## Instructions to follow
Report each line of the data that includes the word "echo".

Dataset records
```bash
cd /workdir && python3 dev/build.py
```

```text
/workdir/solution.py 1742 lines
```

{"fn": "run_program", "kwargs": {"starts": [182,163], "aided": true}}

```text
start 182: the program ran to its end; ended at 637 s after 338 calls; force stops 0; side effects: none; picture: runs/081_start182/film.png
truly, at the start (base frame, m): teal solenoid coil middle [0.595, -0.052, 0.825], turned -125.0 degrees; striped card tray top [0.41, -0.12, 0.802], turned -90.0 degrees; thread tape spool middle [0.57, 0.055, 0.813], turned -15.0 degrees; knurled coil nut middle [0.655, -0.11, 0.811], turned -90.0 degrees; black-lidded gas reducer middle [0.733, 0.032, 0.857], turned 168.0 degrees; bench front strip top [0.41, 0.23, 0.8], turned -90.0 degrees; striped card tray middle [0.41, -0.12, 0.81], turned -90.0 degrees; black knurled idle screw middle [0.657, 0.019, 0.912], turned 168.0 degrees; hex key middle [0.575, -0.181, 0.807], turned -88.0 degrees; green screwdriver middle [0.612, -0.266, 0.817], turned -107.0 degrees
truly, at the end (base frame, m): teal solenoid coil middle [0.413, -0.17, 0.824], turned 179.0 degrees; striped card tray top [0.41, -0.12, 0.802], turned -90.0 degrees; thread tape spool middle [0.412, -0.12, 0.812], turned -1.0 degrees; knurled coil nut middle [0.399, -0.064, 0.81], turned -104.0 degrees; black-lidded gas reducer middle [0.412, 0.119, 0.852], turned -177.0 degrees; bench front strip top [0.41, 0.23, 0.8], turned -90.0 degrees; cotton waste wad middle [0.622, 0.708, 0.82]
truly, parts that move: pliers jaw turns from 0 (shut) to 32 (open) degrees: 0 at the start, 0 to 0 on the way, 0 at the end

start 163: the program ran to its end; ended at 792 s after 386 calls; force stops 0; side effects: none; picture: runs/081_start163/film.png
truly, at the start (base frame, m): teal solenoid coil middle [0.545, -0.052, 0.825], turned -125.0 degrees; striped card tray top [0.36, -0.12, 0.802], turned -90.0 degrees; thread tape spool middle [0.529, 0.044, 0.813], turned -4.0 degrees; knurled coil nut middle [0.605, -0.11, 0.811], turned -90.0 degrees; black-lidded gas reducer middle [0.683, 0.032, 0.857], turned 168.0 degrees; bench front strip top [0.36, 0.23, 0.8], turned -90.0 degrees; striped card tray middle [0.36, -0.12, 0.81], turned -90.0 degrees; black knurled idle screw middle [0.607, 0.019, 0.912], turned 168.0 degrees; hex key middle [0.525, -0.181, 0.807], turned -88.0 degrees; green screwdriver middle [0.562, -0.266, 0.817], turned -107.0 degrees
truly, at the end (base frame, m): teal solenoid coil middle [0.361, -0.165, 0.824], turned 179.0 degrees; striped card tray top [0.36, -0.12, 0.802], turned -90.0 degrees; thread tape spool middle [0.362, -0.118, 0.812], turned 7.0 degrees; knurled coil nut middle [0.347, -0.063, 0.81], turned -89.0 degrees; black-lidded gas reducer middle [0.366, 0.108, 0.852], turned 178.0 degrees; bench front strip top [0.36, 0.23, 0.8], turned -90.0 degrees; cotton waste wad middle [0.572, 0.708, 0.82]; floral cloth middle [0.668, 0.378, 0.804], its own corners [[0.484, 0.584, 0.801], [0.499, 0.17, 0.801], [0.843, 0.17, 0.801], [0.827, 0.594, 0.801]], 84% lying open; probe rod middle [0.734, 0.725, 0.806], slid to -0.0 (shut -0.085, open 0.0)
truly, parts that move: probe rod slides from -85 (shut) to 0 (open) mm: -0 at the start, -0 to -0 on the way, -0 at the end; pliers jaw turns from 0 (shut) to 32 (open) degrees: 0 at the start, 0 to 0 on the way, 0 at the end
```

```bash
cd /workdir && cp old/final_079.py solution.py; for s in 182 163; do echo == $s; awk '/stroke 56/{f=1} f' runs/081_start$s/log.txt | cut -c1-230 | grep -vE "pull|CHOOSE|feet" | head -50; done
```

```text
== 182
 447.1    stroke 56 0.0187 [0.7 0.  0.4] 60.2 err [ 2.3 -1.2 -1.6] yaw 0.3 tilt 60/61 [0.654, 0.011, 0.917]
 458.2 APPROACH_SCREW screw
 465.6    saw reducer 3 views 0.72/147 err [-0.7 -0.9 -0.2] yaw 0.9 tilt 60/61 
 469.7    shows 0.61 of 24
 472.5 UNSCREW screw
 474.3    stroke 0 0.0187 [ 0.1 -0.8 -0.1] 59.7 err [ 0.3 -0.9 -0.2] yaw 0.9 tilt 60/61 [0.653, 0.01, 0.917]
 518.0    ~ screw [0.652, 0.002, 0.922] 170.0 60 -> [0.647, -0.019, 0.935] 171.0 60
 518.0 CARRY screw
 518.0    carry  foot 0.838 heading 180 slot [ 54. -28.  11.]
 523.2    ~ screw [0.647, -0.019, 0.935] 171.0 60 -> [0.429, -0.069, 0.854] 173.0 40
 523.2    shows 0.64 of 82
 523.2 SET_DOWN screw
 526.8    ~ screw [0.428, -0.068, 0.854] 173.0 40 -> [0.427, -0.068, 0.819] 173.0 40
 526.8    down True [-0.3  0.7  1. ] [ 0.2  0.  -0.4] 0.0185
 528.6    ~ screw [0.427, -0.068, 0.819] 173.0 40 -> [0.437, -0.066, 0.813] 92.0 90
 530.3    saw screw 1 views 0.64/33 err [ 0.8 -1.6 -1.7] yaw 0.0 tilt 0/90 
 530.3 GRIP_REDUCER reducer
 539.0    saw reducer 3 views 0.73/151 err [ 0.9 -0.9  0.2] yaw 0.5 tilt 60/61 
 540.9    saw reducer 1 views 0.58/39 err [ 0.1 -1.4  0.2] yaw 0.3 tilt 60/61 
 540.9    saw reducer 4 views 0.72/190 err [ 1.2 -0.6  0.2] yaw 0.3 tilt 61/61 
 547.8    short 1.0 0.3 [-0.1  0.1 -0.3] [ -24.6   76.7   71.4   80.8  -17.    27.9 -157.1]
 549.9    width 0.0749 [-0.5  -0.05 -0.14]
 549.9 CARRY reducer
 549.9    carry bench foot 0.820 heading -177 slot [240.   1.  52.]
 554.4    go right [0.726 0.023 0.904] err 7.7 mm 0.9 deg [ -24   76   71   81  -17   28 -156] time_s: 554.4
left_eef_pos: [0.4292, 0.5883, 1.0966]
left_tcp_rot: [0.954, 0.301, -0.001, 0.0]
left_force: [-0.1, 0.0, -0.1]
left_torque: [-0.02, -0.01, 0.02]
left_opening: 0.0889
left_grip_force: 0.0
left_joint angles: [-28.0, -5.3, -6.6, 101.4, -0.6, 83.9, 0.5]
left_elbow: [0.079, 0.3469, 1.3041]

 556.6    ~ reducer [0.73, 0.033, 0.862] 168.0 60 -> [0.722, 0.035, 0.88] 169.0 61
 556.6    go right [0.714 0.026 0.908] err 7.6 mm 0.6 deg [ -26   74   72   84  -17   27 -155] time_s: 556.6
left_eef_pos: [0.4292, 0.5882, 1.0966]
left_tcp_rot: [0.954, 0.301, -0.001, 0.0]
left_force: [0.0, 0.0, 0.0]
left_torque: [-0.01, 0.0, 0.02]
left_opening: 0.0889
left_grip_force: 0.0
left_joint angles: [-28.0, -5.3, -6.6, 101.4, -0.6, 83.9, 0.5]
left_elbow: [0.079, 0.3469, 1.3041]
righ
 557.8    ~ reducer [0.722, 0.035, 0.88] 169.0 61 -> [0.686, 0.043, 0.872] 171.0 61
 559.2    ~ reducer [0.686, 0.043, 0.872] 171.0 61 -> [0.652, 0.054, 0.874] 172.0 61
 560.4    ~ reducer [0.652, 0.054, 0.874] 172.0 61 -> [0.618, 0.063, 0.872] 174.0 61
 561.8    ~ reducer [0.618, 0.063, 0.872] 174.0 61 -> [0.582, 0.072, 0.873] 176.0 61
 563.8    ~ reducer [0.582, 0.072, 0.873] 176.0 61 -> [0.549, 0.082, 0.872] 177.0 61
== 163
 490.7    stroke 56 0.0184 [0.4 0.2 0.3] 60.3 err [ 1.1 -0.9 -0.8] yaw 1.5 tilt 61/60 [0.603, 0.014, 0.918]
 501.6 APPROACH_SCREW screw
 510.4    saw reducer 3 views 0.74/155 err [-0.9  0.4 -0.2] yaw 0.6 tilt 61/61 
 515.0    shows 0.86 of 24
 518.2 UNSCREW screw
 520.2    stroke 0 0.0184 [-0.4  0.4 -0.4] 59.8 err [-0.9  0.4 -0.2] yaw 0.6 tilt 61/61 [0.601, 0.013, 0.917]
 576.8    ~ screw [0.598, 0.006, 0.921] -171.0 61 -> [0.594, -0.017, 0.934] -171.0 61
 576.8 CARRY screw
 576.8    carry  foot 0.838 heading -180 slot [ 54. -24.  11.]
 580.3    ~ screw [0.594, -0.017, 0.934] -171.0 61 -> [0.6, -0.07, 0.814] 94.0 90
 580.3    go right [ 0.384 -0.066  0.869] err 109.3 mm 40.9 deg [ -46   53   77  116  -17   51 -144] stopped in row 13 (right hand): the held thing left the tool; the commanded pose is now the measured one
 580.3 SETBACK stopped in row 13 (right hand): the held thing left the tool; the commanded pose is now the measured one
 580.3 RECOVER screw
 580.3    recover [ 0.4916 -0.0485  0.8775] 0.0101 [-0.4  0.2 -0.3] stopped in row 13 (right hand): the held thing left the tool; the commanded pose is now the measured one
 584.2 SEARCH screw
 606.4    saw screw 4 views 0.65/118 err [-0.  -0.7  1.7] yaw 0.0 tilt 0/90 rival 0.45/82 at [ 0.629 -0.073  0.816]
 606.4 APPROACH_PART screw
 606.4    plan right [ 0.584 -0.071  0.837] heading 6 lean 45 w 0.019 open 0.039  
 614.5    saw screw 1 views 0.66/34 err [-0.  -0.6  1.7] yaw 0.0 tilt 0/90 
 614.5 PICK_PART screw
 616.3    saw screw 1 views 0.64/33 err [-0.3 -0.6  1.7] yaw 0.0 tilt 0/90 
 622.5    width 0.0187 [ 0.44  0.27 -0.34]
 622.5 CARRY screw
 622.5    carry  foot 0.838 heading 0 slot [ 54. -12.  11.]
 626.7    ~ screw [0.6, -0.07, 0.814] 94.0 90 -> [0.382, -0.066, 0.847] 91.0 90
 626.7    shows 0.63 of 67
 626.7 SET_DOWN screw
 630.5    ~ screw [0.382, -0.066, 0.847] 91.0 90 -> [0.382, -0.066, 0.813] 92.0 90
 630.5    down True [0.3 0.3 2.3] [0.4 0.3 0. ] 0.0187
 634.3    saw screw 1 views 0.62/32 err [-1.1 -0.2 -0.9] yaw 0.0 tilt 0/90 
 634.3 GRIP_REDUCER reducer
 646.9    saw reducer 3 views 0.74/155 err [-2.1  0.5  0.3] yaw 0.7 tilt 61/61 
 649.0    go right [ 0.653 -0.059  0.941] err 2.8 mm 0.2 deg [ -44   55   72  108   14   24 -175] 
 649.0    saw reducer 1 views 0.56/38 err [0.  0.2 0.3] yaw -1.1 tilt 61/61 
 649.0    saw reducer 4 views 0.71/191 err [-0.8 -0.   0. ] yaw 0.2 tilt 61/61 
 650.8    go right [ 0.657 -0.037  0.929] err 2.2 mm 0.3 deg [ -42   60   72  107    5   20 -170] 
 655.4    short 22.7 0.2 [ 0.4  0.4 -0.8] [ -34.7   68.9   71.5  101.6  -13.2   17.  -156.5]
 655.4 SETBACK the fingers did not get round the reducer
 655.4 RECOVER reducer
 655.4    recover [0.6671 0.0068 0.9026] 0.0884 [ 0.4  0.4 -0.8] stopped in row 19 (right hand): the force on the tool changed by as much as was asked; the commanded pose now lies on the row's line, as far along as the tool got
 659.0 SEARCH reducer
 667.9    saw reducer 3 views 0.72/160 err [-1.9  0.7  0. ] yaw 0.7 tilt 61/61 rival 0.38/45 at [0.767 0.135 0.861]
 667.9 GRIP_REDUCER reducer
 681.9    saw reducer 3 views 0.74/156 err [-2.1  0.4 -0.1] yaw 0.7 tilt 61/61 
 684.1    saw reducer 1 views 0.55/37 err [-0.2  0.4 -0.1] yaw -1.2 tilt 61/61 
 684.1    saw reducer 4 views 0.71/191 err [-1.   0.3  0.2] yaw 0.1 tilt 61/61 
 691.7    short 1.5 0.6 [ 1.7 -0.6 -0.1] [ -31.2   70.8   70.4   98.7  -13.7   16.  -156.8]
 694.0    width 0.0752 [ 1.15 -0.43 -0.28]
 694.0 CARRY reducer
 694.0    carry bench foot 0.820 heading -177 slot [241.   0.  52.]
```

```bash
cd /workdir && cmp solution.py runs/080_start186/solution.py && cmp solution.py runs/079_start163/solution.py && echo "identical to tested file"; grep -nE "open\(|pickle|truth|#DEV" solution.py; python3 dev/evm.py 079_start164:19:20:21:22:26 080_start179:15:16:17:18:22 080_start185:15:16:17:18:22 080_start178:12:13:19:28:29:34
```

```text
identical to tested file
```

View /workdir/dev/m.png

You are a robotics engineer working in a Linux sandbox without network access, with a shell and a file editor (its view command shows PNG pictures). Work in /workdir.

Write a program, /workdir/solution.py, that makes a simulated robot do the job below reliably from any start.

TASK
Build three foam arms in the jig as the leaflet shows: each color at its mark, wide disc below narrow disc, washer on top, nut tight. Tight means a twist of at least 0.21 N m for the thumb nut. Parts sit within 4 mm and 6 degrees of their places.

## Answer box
cd /workdir && cp old/final_079.py solution.py; for s in 182 163; do echo == $s; awk '/stroke 56/{f=1} f' runs/081_start$s/log.txt | cut -c1-230 | grep -vE "pull|CHOOSE|feet" | head -50; done
cd /workdir && cmp solution.py runs/080_start186/solution.py && cmp solution.py runs/079_start163/solution.py && echo "identical to tested file"; grep -nE "open\(|pickle|truth|#DEV" solution.py; python3 dev/evm.py 079_start164:19:20:21:22:26 080_start179:15:16:17:18:22 080_start185:15:16:17:18:22 080_start178:12:13:19:28:29:34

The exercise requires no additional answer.